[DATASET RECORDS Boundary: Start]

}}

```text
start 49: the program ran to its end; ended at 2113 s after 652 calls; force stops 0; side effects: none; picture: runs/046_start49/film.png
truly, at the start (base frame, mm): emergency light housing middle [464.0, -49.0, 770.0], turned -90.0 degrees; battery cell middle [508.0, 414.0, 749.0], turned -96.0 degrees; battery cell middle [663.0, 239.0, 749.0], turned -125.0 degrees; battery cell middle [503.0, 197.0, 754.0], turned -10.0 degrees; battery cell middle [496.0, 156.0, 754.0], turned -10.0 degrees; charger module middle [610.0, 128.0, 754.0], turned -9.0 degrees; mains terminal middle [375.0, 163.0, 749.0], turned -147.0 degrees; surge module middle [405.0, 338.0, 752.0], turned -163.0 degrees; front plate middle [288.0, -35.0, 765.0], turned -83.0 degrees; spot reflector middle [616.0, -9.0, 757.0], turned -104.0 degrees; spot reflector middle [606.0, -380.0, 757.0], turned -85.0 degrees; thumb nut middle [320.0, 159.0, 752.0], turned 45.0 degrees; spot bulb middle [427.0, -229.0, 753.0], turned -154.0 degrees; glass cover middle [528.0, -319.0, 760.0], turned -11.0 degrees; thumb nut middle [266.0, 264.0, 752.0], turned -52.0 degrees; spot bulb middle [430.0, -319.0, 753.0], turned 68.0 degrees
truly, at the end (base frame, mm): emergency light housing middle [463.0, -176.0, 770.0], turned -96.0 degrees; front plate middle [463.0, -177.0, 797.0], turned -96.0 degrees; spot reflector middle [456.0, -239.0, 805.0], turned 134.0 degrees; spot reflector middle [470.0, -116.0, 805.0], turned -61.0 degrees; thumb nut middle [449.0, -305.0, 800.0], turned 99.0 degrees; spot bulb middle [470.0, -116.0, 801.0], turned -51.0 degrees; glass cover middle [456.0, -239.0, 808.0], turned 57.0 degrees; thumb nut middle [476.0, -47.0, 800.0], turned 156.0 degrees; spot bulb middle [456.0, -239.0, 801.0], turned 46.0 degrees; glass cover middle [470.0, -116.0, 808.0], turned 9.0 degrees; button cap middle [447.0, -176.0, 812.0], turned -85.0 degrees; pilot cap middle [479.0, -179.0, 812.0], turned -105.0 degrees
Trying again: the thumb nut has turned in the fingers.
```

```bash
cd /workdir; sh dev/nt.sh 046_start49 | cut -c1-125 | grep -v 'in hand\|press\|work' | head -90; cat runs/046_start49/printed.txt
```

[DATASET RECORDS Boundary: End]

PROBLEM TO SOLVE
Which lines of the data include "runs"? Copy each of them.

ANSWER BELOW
start 49: the program ran to its end; ended at 2113 s after 652 calls; force stops 0; side effects: none; picture: runs/046_start49/film.png
cd /workdir; sh dev/nt.sh 046_start49 | cut -c1-125 | grep -v 'in hand\|press\|work' | head -90; cat runs/046_start49/printed.txt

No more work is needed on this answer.